Page 33 of For All Time


  “He didn’t do that to you?”

  “I learned to tell him to stop it.”

  “What did you mean when you said you’d been married in your dress?” She nodded toward the gown hanging on the closet door.

  Toby might tell about her and Graydon, but there was no way she was going to reveal what had happened with Tabitha and Garrett. “It was just pretend,” she said, then was silent as Millie worked with her hair.

  “If I’m understanding you correctly, the brother is now engaged to the woman Prince Graydon was to marry. Doesn’t that leave him free to marry you?”

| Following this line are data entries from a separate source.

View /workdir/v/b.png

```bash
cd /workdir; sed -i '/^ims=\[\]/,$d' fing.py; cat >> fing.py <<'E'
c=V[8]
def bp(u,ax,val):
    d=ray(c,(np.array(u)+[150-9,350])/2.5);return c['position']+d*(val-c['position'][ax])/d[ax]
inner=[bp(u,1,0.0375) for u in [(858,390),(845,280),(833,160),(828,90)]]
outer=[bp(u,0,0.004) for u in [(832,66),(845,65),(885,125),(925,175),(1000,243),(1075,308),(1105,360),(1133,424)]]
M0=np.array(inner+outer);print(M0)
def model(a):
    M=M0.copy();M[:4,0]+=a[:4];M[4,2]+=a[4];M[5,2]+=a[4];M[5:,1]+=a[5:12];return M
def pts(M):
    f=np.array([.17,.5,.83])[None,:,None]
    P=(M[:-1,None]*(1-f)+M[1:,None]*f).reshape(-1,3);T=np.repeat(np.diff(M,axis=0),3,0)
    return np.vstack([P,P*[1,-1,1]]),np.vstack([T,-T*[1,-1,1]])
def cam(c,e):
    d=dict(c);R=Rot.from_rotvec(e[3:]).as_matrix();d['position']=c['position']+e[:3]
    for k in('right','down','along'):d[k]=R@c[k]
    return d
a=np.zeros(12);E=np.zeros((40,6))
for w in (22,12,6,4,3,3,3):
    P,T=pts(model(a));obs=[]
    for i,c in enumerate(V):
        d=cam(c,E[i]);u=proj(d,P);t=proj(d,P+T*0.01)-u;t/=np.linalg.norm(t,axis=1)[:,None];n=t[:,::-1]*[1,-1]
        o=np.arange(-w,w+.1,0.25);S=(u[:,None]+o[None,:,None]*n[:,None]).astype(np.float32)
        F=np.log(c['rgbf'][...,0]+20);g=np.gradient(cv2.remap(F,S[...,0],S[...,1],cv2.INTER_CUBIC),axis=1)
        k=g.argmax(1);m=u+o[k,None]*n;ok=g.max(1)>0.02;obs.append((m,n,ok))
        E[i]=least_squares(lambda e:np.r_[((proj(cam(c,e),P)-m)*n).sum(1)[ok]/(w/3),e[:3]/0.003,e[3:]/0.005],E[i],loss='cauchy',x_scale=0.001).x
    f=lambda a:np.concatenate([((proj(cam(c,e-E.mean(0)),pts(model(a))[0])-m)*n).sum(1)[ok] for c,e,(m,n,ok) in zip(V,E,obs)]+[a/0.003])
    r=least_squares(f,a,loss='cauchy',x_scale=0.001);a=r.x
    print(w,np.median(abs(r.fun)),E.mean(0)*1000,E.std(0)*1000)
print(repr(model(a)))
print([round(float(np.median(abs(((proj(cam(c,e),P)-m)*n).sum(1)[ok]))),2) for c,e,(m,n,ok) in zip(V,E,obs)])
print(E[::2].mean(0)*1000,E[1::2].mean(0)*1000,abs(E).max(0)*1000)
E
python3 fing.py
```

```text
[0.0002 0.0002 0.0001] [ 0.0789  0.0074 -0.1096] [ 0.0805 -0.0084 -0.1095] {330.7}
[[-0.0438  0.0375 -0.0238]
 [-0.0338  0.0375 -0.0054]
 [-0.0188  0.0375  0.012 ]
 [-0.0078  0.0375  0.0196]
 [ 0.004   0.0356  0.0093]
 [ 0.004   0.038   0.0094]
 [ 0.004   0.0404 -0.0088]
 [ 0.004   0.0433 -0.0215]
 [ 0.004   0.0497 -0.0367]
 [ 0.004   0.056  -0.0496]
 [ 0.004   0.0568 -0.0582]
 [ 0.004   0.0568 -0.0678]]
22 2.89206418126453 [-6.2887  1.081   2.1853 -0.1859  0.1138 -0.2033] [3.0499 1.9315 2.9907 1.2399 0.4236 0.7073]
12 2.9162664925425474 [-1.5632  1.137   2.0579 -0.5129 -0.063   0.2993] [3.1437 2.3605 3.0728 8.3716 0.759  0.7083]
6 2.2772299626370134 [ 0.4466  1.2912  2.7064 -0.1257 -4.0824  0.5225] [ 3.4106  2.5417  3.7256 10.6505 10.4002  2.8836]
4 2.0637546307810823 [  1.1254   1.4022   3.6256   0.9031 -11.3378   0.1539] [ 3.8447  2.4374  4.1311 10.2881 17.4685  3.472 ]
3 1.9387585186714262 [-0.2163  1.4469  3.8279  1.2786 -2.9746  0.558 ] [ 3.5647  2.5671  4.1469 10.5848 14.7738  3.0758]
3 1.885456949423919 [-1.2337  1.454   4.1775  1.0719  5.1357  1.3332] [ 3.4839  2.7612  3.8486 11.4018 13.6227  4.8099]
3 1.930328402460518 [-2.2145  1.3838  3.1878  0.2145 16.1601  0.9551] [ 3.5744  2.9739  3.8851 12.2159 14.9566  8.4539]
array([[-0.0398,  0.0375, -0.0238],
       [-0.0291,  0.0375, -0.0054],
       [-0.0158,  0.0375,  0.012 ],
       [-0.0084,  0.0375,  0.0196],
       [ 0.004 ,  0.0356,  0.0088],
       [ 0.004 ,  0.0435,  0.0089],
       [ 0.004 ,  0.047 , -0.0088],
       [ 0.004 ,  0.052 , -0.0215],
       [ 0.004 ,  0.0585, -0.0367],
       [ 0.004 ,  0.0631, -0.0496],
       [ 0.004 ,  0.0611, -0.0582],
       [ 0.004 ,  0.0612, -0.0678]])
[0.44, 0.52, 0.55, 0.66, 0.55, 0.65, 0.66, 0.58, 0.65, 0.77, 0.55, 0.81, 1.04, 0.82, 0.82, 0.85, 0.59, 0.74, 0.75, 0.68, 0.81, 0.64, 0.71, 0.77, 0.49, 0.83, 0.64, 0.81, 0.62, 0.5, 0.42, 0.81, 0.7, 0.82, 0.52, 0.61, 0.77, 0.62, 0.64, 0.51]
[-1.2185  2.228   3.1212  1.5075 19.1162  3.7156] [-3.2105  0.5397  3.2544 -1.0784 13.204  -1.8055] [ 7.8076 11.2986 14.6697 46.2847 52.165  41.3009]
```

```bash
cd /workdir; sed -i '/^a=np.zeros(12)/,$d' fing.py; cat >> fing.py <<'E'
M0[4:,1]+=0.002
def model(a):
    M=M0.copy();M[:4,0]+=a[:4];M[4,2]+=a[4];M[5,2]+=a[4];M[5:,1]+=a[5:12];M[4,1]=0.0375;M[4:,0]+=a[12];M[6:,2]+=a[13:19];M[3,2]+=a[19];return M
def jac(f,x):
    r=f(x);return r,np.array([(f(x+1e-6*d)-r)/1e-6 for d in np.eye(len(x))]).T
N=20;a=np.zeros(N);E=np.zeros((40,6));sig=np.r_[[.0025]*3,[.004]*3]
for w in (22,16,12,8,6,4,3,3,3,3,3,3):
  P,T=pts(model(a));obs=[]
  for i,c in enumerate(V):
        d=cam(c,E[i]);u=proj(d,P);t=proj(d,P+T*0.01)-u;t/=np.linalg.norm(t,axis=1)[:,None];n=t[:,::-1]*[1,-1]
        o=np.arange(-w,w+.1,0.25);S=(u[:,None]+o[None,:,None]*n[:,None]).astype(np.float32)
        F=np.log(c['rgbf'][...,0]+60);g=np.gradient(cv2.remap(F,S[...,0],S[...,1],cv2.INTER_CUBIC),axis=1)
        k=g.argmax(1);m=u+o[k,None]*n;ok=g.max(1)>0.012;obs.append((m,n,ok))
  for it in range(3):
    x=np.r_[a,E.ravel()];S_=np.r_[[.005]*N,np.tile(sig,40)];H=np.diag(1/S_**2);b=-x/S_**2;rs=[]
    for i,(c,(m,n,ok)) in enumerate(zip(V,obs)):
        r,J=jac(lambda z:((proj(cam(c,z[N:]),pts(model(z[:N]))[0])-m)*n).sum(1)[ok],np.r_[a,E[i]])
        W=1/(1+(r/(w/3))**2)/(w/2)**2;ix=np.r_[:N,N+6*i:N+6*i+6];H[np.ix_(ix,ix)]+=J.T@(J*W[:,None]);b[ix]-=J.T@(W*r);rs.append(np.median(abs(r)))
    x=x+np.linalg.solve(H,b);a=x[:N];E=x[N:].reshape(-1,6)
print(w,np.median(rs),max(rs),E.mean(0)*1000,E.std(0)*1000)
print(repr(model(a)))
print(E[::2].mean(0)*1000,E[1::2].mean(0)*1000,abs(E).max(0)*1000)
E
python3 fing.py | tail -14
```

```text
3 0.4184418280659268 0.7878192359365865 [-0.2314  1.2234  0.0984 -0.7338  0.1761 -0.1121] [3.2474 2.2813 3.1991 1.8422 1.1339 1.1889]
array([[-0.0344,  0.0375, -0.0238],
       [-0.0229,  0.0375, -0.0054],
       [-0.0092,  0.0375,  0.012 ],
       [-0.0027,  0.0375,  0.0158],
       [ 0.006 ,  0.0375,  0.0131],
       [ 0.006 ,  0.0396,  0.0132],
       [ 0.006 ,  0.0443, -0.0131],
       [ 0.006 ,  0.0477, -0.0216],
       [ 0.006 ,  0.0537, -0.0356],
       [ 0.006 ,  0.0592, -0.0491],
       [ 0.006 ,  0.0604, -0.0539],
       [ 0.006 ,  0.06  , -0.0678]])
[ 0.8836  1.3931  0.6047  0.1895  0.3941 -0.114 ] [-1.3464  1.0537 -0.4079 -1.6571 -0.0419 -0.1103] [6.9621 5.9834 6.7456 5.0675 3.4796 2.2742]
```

  Toby took a moment before answering. “If we did, his family would hate me. He has a mother who …” She took a breath. “I spoke to her once, or rather, listened to her. I felt sorry for Graydon. His childhood must have been very lonely with her for a mother. Ow!”

  “Sorry,” Millie said. “Your hair twisted around the comb. Couldn’t you work out something so you two could marry?”

  “That’s what Graydon wants. He wanted us to go to the courthouse and get married today, but I said no. Can you imagine the two of us going to Lanconia and how he’d tell his ferocious mother that he’d married some American nobody? I’d spend my life being snubbed by her.”

  “Your comfort is more important than marrying the man you love?”

  “No,” Toby said. “The problem is that Graydon would be torn in half. How could he focus on helping his country if he were caught in a war between women? And if Lady Danna’s father moves his business out of the country because of me, Lanconians would protest. Graydon couldn’t do his best job under that kind of stress.”

  “How very noble of you,” Millie said.

  Whether it was the words or the way Millie said them, the tears began to come. Millie sat down on the ottoman beside Toby and put her arms around her.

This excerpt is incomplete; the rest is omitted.